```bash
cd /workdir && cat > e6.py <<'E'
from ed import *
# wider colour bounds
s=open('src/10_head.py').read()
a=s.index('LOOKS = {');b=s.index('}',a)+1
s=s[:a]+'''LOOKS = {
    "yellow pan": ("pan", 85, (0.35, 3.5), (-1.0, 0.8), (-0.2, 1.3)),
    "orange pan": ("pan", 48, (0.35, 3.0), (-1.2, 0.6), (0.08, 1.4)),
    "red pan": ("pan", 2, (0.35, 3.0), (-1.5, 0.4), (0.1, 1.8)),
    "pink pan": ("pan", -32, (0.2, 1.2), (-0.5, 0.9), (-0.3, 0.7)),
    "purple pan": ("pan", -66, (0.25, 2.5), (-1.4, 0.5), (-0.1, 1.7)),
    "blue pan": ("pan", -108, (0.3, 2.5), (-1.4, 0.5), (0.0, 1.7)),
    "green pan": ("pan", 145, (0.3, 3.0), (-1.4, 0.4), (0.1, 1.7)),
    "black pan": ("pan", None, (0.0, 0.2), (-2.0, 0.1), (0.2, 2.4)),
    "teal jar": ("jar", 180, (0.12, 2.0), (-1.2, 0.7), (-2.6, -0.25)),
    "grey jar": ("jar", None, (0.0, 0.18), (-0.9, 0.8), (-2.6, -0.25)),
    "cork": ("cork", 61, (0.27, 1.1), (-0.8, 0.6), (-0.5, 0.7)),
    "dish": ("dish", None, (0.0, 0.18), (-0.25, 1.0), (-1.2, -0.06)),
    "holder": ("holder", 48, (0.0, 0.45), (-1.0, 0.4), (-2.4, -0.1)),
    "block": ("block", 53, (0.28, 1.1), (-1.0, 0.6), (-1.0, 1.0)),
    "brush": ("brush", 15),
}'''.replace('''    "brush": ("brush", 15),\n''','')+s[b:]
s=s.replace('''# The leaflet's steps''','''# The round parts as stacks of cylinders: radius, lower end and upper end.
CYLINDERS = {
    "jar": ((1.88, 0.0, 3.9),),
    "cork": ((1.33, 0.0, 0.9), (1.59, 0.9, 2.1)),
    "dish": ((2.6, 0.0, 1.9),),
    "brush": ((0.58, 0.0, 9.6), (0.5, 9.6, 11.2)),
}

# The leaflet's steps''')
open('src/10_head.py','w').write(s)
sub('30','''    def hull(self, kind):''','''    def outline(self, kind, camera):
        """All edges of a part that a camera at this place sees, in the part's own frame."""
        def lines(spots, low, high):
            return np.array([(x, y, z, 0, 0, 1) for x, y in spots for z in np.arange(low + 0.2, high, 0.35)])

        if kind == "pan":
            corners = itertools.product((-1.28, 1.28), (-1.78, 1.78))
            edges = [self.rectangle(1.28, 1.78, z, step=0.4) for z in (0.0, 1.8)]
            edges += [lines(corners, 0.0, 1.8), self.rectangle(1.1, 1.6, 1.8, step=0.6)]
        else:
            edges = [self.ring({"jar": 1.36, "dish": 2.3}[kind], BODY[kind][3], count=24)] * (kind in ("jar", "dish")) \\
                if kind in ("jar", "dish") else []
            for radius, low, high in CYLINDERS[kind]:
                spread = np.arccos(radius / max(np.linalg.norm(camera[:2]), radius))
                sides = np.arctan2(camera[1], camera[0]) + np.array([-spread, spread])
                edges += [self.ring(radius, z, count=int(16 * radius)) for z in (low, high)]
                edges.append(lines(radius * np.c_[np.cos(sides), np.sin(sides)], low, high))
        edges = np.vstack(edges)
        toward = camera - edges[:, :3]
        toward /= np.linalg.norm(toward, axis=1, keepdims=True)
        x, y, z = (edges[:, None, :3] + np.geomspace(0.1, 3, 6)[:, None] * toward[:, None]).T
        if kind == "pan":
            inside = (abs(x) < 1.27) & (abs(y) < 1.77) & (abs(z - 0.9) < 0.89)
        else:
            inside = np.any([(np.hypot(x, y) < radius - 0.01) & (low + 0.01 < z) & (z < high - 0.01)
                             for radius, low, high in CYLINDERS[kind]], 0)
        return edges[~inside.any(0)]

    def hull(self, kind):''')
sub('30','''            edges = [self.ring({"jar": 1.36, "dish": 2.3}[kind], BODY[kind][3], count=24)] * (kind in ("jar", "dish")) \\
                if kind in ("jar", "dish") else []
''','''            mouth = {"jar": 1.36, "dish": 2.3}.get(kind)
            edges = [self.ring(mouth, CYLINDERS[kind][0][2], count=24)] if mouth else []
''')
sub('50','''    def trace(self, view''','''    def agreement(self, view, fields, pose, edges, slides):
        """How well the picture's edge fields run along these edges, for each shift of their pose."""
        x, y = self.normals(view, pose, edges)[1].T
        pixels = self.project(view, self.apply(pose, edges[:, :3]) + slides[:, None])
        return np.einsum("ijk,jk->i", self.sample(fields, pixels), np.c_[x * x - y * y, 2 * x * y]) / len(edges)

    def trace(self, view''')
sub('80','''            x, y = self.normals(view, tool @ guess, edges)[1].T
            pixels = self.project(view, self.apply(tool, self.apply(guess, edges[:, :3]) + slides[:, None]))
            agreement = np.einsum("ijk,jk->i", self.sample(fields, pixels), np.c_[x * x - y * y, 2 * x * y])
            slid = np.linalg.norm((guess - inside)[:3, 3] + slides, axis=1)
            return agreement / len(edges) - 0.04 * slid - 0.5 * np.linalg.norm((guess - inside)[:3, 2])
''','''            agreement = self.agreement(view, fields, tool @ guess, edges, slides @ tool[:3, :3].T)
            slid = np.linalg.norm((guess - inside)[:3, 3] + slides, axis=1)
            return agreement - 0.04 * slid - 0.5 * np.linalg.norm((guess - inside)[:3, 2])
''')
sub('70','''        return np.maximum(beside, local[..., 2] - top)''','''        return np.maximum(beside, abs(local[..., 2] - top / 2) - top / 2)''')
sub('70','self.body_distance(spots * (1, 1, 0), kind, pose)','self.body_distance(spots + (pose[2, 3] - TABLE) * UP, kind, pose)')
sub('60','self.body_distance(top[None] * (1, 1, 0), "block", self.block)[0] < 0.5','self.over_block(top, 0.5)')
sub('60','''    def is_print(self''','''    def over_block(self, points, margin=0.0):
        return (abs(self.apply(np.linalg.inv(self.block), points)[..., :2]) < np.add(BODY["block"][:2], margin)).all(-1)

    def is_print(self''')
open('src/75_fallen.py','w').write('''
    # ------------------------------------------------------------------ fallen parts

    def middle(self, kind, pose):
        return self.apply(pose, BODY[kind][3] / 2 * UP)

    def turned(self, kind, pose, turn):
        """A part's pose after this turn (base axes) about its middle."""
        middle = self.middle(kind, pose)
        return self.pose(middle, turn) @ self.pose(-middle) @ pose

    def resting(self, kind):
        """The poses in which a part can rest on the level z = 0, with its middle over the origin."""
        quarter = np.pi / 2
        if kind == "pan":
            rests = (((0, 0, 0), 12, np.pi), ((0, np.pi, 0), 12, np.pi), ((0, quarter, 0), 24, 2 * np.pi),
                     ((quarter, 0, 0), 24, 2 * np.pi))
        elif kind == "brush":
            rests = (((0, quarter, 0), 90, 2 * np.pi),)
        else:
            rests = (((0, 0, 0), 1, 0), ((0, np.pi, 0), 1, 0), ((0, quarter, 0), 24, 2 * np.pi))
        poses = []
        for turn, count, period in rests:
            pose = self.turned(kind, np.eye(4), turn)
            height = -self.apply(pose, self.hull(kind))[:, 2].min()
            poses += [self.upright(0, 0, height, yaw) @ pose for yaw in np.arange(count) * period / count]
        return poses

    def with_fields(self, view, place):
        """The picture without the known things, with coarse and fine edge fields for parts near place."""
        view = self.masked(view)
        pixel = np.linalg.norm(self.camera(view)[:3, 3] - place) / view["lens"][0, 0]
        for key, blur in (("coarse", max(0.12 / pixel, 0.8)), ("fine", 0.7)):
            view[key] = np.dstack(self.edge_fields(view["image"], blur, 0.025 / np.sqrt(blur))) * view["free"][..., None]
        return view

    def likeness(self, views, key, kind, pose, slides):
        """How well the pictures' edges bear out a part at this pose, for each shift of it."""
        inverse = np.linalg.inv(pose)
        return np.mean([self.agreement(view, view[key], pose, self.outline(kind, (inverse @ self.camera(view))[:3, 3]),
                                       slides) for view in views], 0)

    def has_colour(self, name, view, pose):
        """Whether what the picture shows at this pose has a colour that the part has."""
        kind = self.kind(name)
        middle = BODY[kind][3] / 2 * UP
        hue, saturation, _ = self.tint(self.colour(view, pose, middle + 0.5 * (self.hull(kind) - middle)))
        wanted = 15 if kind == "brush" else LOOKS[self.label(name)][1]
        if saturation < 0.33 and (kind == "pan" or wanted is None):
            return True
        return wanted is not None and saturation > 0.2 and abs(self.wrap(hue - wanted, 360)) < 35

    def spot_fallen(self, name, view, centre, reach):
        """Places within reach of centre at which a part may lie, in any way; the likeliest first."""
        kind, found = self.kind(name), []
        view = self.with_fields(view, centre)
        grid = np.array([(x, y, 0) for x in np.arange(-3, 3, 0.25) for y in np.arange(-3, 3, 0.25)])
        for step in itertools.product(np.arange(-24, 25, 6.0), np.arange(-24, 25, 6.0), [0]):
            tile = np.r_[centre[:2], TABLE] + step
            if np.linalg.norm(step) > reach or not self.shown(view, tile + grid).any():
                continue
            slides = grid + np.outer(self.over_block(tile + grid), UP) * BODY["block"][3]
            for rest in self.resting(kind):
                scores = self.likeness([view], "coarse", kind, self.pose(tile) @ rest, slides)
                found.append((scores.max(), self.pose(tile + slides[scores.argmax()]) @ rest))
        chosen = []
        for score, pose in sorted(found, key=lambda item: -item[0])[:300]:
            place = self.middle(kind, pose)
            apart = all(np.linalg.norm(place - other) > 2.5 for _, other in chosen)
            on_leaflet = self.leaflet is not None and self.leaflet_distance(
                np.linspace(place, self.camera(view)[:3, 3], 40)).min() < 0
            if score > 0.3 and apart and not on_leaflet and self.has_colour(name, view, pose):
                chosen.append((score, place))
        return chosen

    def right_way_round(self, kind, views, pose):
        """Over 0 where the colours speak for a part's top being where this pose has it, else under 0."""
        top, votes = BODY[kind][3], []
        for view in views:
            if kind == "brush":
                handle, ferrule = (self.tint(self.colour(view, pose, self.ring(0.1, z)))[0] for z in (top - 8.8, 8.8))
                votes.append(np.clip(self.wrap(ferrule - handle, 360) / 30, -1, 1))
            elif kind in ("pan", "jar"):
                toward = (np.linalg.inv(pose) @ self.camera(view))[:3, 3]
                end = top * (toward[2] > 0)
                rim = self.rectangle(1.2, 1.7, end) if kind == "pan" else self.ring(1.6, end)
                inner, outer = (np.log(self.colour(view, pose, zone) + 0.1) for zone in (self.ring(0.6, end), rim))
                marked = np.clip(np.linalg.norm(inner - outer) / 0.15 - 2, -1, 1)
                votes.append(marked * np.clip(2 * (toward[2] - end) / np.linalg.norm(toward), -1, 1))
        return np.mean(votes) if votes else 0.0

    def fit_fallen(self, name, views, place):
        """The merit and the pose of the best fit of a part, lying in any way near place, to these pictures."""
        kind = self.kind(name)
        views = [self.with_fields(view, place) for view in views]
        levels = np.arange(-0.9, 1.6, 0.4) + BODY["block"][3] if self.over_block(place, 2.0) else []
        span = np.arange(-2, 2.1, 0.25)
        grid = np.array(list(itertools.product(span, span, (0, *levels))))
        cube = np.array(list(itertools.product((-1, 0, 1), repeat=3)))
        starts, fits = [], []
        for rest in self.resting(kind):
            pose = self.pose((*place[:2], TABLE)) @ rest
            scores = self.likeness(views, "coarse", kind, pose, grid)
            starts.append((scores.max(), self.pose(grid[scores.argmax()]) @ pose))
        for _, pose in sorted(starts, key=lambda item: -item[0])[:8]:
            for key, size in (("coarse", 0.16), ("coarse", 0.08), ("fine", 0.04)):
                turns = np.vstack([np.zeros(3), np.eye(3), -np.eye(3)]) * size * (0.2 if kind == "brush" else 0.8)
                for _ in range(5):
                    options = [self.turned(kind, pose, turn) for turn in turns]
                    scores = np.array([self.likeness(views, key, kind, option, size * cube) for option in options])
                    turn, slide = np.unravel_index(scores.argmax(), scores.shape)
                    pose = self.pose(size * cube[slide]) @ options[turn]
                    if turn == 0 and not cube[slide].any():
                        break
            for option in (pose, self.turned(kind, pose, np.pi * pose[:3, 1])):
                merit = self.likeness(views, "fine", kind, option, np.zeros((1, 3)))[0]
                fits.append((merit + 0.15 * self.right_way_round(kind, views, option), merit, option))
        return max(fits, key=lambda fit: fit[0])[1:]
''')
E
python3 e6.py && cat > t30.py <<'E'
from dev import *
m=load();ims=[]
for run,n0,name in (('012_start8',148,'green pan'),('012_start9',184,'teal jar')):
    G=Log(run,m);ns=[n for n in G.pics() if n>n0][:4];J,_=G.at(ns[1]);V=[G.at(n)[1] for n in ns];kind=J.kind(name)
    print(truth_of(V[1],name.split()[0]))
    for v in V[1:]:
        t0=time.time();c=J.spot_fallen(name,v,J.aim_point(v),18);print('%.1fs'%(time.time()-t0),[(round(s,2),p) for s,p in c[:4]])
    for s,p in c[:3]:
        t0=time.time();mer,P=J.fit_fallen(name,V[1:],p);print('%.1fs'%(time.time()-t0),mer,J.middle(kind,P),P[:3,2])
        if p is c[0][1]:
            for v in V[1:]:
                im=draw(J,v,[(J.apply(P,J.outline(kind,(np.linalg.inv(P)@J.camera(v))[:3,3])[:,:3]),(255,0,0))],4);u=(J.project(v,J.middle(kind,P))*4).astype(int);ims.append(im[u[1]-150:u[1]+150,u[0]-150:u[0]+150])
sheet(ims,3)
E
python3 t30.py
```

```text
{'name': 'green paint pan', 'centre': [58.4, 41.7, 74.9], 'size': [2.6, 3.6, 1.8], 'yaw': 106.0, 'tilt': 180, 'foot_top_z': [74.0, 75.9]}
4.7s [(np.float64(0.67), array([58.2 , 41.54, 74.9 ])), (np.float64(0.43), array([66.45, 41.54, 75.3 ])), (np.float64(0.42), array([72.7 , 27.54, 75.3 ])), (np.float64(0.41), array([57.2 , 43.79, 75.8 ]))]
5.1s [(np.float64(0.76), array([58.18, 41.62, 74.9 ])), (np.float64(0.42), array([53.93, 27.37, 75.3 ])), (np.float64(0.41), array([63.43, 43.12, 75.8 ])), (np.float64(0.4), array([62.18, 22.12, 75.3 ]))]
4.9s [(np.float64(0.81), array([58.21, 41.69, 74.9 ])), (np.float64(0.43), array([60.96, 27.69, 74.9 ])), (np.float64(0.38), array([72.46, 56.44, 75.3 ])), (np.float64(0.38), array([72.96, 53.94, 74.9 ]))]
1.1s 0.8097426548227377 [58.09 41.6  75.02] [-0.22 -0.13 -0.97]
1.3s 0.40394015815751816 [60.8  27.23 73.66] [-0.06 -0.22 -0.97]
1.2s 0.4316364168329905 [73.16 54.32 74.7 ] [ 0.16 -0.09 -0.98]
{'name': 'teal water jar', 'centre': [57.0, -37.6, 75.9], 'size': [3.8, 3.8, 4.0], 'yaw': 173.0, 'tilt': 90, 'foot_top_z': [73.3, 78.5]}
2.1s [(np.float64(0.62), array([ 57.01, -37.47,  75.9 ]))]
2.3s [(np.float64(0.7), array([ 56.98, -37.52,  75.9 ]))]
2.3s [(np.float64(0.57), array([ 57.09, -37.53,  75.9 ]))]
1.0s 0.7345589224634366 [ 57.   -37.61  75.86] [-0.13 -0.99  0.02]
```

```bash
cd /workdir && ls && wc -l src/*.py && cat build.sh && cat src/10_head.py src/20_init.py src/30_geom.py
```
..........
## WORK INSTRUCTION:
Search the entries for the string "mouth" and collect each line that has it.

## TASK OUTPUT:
''','''            mouth = {"jar": 1.36, "dish": 2.3}.get(kind)
            edges = [self.ring(mouth, CYLINDERS[kind][0][2], count=24)] if mouth else []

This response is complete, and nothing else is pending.